ParoSphère, Association loi 1901, Paris, France

Conférence sur le thème :

Toxicomanie et santé parodontale

Responsable : Docteur Morgan Lowenstein

 

Parodonte et addictions

Les consommations de drogues illicites, d’alcool et de tabac sont le reflet d’une société, de ses rituels ou de ses maux. Les comportements en termes de toxicomanie ne cessent d’évoluer et ont des répercussions sur les pathologies bucco-dentaires. De nombreuses manifestations dentaires et parodontales ont été décrites et doivent aujourd’hui être prises en compte dans le diagnostic, le traitement et la prise en charge des patients. Cette présentation aborde donc, substance par substance, les effets de ces produits sur la santé du parodonte.

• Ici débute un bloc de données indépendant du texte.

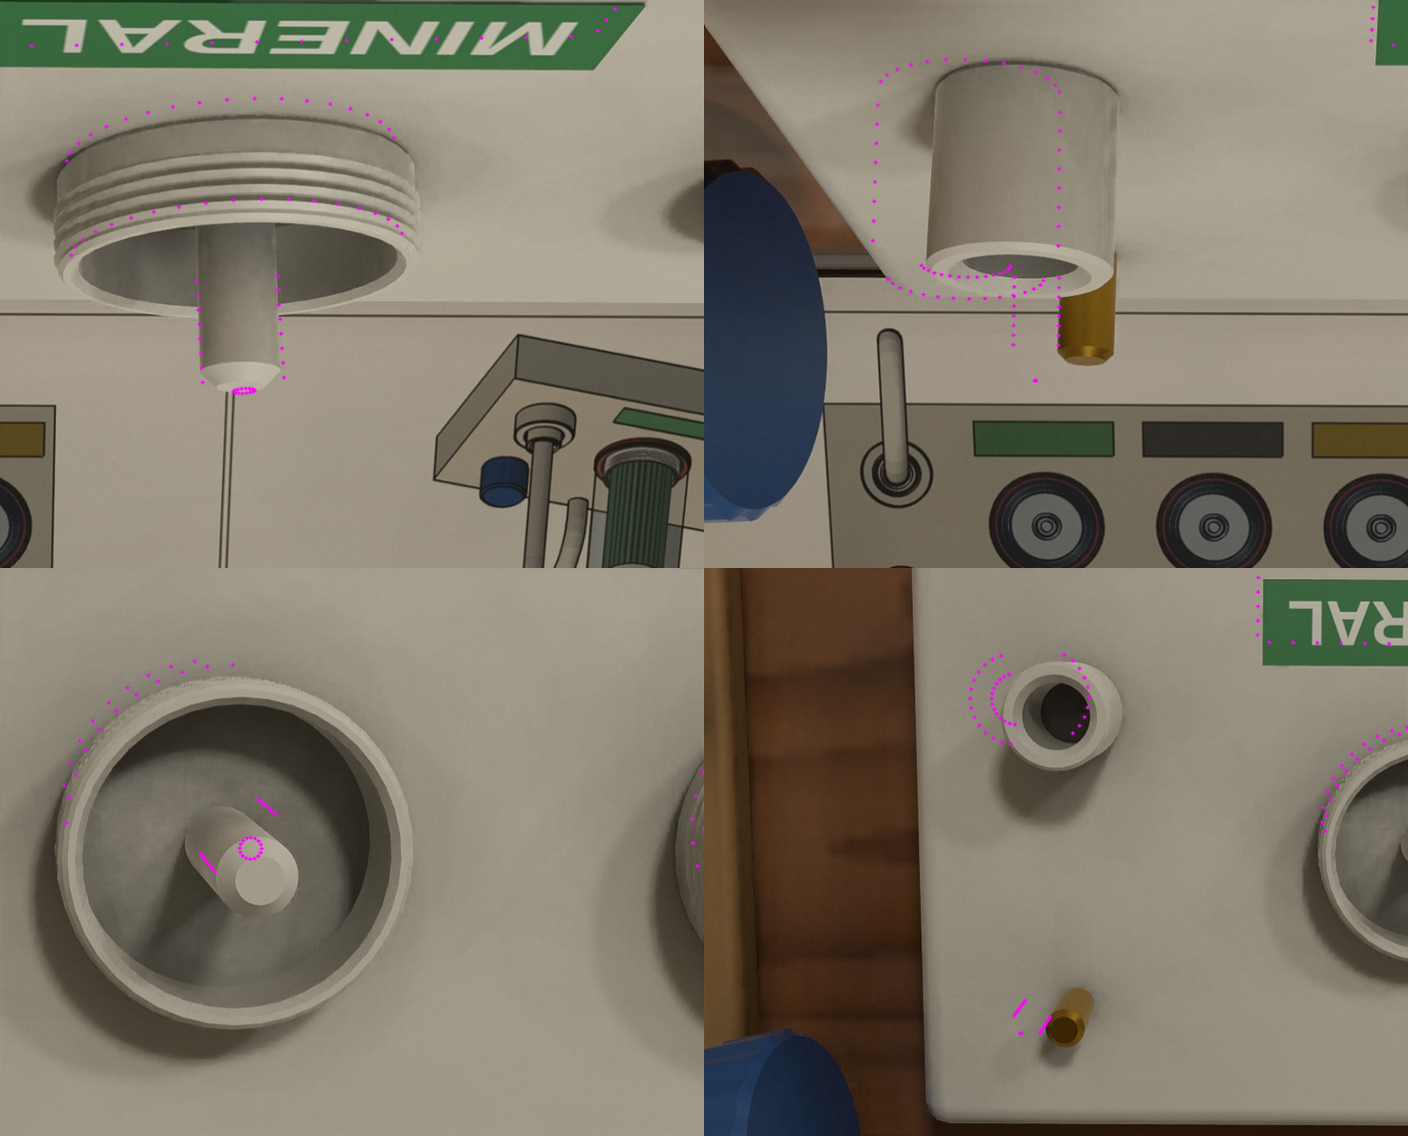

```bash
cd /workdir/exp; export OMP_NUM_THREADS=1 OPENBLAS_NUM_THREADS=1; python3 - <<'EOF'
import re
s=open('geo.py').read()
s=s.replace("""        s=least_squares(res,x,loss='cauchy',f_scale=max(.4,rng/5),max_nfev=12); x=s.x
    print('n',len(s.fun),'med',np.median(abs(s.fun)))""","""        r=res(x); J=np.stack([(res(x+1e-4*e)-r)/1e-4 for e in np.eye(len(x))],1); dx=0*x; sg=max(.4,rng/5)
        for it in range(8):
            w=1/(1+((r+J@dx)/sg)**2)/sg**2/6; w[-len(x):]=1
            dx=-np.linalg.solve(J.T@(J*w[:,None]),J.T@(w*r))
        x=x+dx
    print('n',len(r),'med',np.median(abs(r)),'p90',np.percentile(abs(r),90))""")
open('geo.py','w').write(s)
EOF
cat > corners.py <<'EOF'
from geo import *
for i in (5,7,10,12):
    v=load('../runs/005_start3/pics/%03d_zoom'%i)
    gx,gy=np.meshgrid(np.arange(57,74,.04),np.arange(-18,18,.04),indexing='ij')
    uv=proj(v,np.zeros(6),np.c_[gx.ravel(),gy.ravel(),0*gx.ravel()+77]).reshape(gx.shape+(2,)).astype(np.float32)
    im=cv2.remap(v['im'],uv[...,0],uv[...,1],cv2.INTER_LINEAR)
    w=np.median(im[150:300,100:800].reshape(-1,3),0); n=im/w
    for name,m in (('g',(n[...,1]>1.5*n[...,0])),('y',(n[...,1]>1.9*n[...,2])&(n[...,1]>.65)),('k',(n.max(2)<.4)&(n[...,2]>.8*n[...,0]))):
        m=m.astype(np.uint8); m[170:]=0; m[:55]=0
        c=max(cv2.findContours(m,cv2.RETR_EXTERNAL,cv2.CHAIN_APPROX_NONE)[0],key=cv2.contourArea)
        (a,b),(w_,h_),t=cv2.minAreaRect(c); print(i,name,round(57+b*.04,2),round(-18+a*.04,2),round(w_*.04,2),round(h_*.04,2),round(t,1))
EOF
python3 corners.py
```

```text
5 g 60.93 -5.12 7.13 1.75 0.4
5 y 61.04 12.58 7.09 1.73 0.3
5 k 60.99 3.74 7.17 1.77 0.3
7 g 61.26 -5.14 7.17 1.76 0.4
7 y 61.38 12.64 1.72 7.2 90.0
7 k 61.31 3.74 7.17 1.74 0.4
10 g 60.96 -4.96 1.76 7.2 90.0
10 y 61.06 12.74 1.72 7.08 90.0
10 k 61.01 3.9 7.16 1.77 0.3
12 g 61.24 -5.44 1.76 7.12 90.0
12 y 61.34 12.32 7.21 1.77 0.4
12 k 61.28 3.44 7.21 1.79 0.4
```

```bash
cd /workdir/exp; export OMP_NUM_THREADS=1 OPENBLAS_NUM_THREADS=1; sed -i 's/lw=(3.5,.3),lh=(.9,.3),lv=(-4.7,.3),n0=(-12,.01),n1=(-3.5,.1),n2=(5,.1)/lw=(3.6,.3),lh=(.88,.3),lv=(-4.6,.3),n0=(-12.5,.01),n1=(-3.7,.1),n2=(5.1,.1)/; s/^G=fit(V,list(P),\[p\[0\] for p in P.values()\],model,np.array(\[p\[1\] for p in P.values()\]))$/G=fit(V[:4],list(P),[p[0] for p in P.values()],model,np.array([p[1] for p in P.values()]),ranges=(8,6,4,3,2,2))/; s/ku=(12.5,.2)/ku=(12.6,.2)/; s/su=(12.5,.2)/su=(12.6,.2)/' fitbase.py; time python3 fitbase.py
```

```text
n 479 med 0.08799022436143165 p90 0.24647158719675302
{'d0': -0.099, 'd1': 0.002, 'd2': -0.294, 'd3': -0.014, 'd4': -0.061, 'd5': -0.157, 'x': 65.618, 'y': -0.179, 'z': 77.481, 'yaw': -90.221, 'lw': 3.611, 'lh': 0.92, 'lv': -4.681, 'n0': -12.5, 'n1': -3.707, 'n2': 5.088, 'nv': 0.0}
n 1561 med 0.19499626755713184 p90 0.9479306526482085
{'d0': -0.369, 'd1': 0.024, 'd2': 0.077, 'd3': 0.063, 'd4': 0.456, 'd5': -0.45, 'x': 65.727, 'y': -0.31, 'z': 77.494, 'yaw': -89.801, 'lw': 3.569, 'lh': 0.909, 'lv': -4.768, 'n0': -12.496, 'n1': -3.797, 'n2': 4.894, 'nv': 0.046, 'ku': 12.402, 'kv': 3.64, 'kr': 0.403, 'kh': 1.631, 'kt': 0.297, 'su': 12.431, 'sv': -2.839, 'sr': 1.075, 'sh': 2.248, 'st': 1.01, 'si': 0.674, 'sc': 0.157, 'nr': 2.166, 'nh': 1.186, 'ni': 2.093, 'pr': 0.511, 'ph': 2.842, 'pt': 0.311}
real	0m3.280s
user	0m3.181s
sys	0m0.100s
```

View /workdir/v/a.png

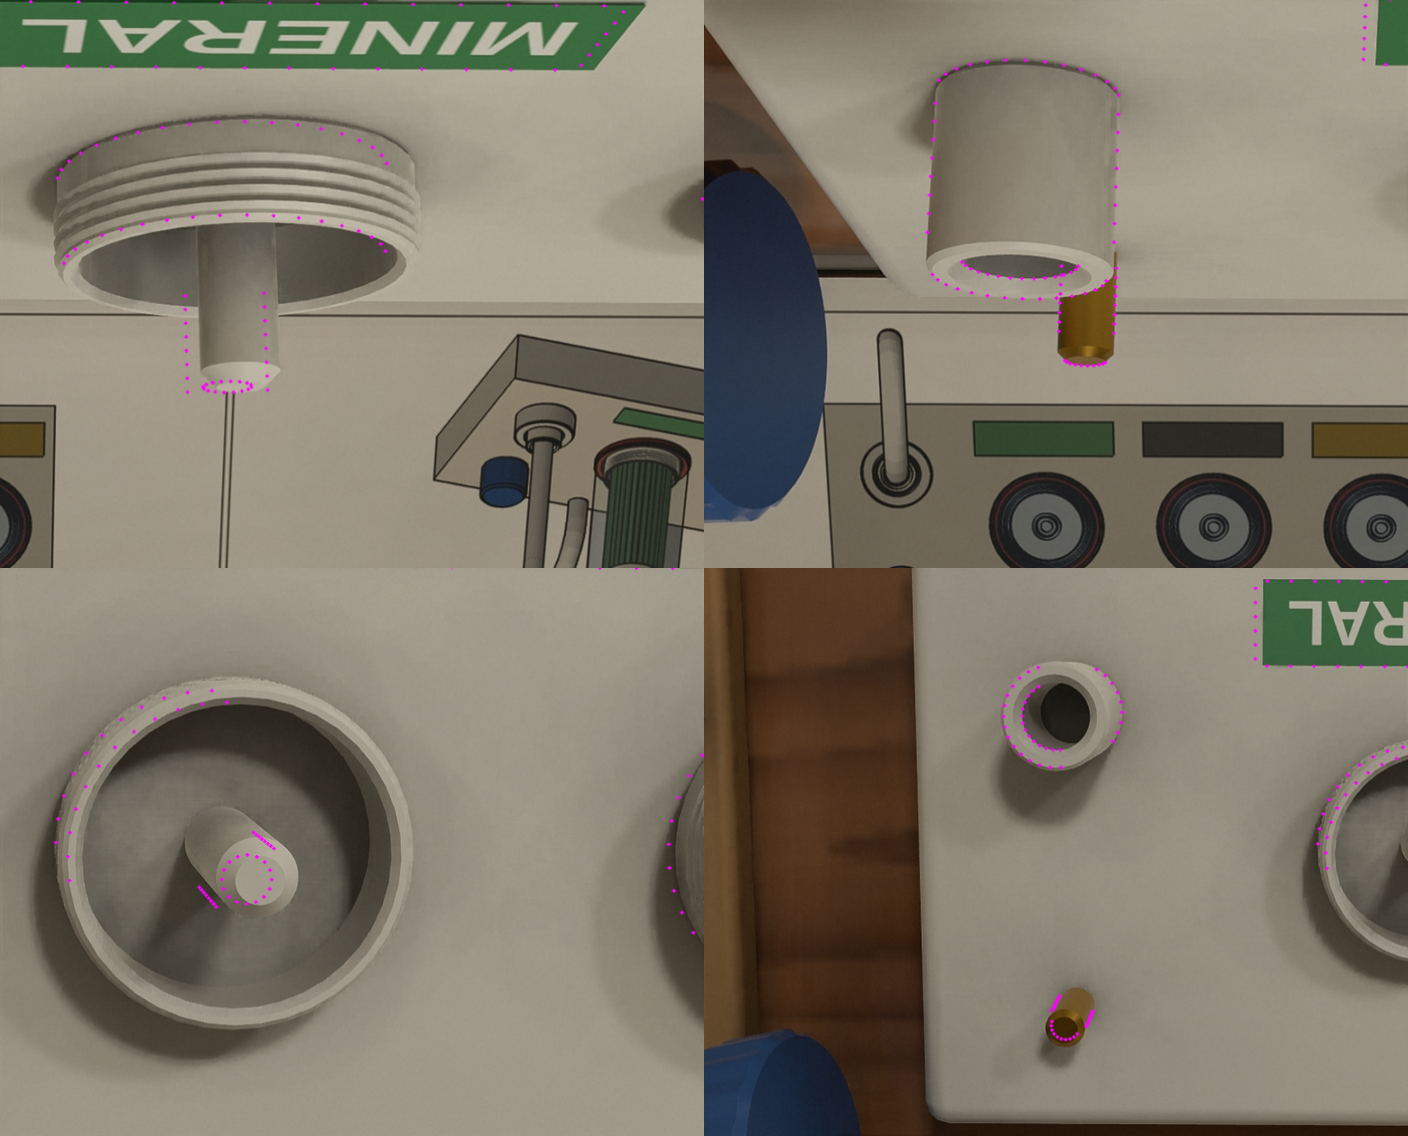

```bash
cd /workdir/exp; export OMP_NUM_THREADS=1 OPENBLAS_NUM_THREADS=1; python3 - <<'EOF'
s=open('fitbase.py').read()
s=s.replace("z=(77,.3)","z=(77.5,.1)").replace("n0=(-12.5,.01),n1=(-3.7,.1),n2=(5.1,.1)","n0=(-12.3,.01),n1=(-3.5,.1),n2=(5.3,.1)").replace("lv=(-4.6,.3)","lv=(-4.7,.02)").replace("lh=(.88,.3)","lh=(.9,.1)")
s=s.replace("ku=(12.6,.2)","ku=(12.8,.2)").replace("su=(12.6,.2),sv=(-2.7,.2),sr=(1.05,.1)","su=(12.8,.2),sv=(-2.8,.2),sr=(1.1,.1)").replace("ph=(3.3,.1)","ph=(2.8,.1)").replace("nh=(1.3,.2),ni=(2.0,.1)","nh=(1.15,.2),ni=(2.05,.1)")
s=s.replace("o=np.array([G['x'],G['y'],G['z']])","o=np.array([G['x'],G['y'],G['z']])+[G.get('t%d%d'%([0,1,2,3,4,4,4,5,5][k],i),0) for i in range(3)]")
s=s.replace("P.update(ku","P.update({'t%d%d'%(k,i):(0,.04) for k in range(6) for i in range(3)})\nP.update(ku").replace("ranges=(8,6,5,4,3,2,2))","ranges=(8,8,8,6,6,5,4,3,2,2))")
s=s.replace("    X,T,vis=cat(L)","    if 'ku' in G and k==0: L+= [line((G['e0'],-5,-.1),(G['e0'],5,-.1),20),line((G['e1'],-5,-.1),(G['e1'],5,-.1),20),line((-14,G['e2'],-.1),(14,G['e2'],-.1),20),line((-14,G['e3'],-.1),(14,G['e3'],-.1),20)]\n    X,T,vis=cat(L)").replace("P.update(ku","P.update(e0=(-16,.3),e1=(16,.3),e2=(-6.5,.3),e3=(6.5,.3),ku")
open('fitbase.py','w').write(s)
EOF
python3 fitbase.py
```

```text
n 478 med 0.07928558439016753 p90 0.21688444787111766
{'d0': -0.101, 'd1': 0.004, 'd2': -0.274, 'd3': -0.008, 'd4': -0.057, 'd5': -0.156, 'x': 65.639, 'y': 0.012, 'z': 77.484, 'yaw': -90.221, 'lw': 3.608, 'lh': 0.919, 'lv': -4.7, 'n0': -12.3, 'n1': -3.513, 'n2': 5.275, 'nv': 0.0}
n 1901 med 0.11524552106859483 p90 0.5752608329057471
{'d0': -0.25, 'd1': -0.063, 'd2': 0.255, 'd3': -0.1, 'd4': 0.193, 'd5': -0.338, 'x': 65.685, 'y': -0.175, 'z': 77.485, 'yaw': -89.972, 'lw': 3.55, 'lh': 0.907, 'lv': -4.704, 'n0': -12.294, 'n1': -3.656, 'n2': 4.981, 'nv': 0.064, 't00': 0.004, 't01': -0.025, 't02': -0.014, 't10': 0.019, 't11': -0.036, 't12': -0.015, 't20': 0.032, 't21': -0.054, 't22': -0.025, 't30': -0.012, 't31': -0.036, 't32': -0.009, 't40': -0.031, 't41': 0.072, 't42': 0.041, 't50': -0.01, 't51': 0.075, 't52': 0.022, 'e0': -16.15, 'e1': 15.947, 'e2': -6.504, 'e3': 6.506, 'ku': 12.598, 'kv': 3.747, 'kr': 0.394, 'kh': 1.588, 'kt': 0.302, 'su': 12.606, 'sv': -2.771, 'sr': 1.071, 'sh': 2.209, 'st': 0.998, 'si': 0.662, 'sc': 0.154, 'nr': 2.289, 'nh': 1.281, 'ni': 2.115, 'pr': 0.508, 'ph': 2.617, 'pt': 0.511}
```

Le cannabis est la substance illicite la plus consommée dans le monde. Son usage, souvent chronique, concerne des centaines de millions de personnes, avec un pic de prédilection pour la population des 15-25 ans. La France compte en 2006 plus de 1,2 million de consommateurs réguliers [1]. La consommation excessive de cannabis peut entraîner des problèmes parodontaux : des hyperplasies gingivales, des gingivites, voire des maladies parodontales plus sévères [2]. Plusieurs étiologies sont évoquées, dont la principale est la xérostomie (sécheresse buccale). La prise en compte de ce facteur de risque, aujourd’hui encore absent du questionnaire médical, est pourtant indispensable au traitement. De plus, le cannabis est fréquemment mélangé au tabac, facteur de risque clairement associé aux maladies parodontales.

La consommation des drogues dites « dures » est également en constante augmentation [1]. Aujourd’hui, plus de 2,5 millions de personnes en France en ont consommé au moins une fois. Nous sommes classés au troisième rang des pays européens en termes de consommation de ces substances. La cocaïne, l’héroïne et les drogues de synthèse (ecstasy, LSD) sont à prendre en compte dans l’analyse des différentes étiologies des lésions buccales et parodontales. L’identification de ces facteurs de risque permettra au chirurgien-dentiste de relier des manifestations buccales (lacérations gingivales, saignements spontanés, saignements postchirurgicaux, gingivites ulcéro-nécrotiques, stomatites…) [3] à des comportements addictifs afin d’informer le patient, de mener sa thérapeutique et de prévenir les diverses complications.

L’apparition et le développement des traitements de substitution en France, depuis 1994, ont permis de diminuer la consommation d’héroïne [1]. Cependant, les conséquences buccales de la prise régulière de Méthadone® ou de Subutex® sont à connaître, car elles modifient les traitements proposés, l’acte chirurgical et le suivi postopératoire.
Une prise en charge spécifique ainsi qu’une prévention adaptée sont à définir dans le cadre de l’odontologie. Le chirurgien-dentiste se doit de prendre en compte ces facteurs de risque afin de mieux définir les facteurs environnementaux intervenant sur la santé bucco-dentaire.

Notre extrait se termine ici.